A few nights ago, we were standin there, up near the top of William Street, just down from the big Coke sign. We were flyin. Ol Timer was pumpin hundred-proof through our veins. The colours of all the neon lights were meltin and blendin together. We leaned against each other to stop ourselves from fallin over. A big semi was roarin up William Street when somethin weird happened. All the swirlin lights just froze in one place an all the noise just switched off. It was as if there was a bubble around us an everythin outside just froze. Our eyes met, an as if by some divine miracle, we both instantly sobered up, and I heard Frank say, ‘See ya next time round, mate. Gotta go.’
An before I even knew what happened, me best mate stepped out into William Street, right into the path of that twenty-tonne semi.

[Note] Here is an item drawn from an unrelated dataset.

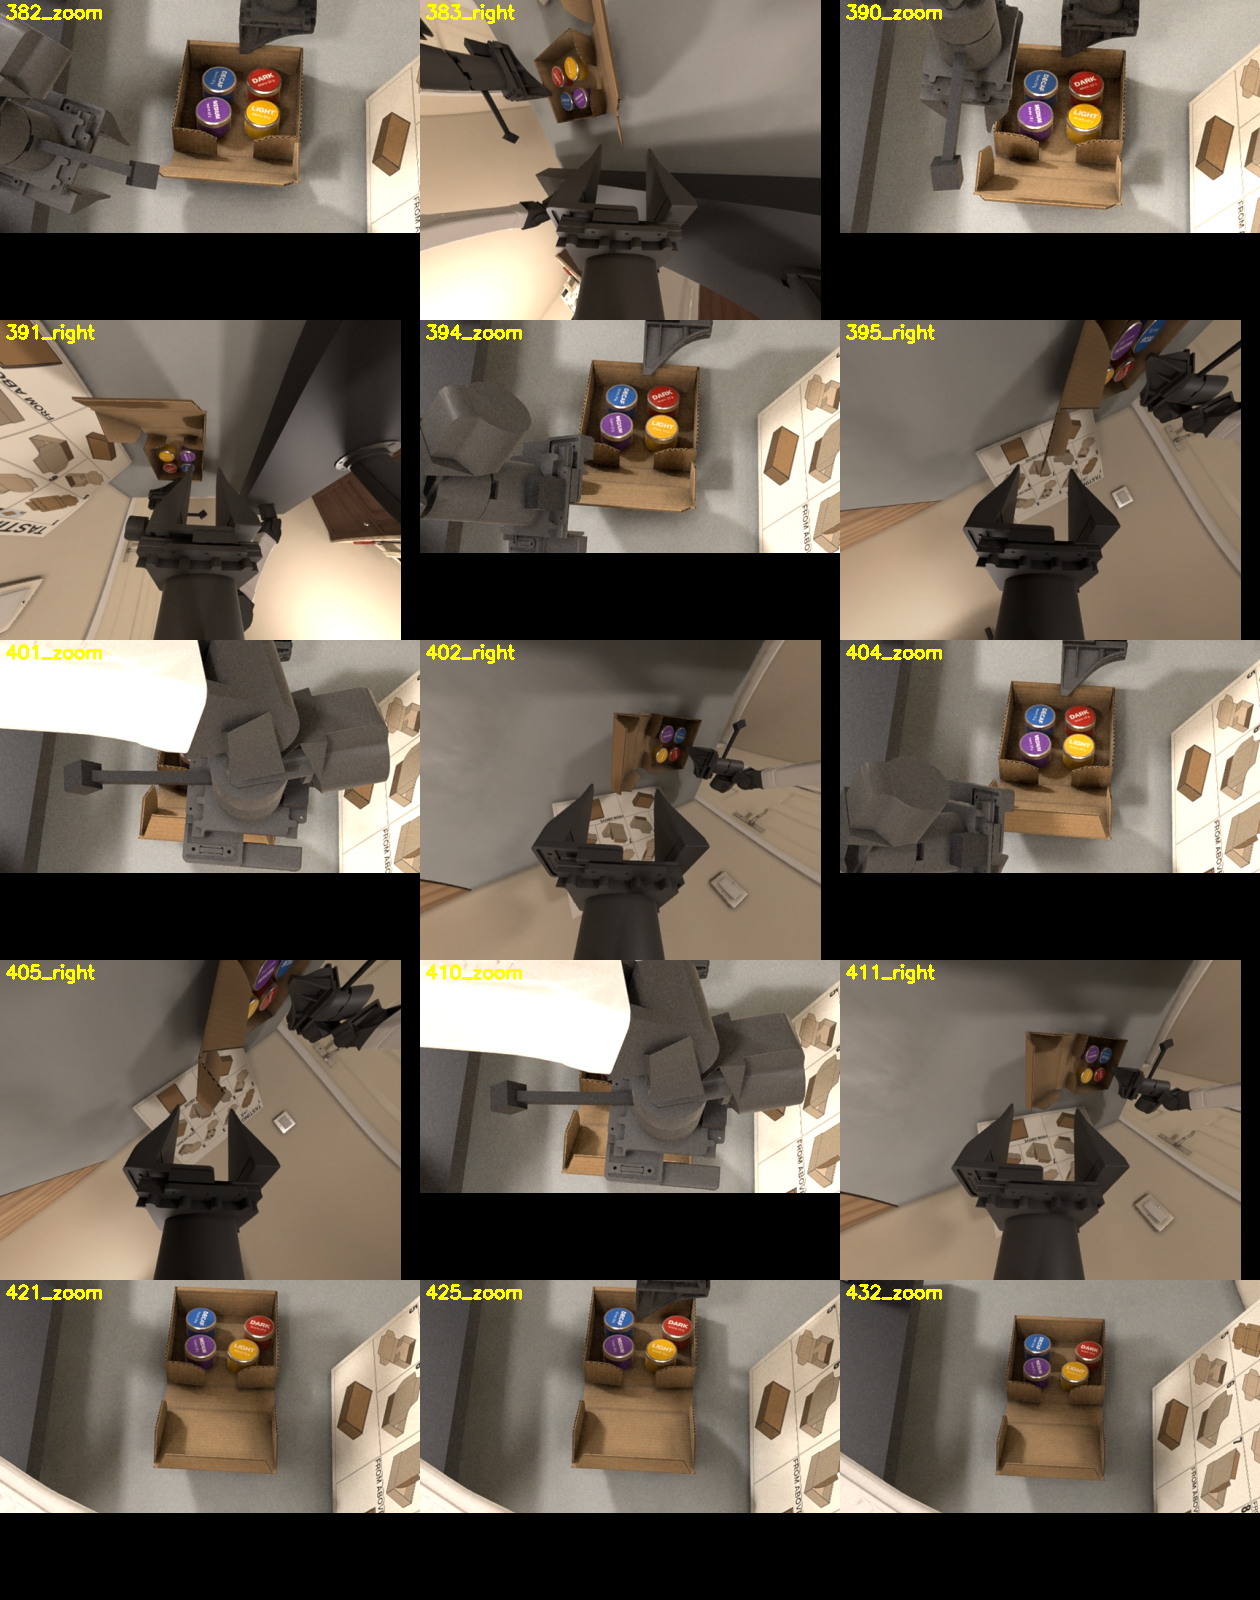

As he ventured deeper into the blackness of the alley, he stopped suddenly. He was having trouble standing in one place. He took another good suck of the whiskey bottle. It seemed to him that it had got ‘mighty unusual quiet’ all of a sudden. As he stood there, rocking from side to side, he thought that he could see an outline of a man emerge faintly out of the darkness. This sent a shiver of fear through him. The bottle of Old Timer slipped out of his hand and smashed on the ground. Out of the darkest blackness of Bob’s universe, a deep, baritone voice began to sing in a Southern Baptist Gospel style.
‘You gotta go ta the lonesome valley,
You gotta go there on your own,
You gotta ask The Lord’s forgiveness,
It’s the only way ta get back home.’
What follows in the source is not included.